These are just some of the recommendations made by a city-appointed reparations committee tasked with a thorny question: What would it take to atone for the centuries of U.S. slavery {Bullshit. Slavery in the United States existed for less than 100 years: 1776 to 1865 is not "centuries"} and generations of systemic racism that continue to keep Black Americans on the bottom rungs of health, education and economic prosperity, and over-represented in prisons and homeless populations?
Apparently some Black Americans are just completely unaffected by all that systemic racism holding them down. Oprah Winfrey, Clarence Thomas, Barrack Obama, Ben Carson, Colin Powell, and others managed just fine. George Washington Carver had demonstrated, as had dozens of other notable achievers that doing, not whining is the key to success, just the same as it is for people of any color.

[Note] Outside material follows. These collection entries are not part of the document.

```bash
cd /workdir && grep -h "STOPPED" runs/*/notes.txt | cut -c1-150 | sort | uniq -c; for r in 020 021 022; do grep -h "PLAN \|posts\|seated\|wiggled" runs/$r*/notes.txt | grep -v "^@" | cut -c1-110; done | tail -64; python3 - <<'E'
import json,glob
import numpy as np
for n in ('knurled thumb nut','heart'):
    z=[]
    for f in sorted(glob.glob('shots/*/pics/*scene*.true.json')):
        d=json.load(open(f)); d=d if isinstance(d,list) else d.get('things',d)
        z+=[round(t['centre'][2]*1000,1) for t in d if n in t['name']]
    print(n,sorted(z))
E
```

While 'generational wealth' is a nice springboard for some, most of that is gone by the 2nd or 3rd generation, so there are no guarantees anyone is going to start out any better than the next person, and some of the most successful started with little more than an idea and built on that--and built empires in a generation.
You want education? Go to the Library and learn.
You want success? Work hard, learn how to make the fruits of your labors work for you, and don't piss them away on trinkets and superficialities. If only I had known then what I know now.
But beyond the money, wealth is more than just stuff, it's family, it's that next generation with one or two inspired to carry a torch forward for the benefit of all, not just every man for himself.
Iron bars do not a prison make nor chains a captive. Until those who claim to suffer from bondage free themselves from the notion that their success depends on anyone but themselves (and perhaps The Almighty), they will not be free, and no amount of money will ever change that.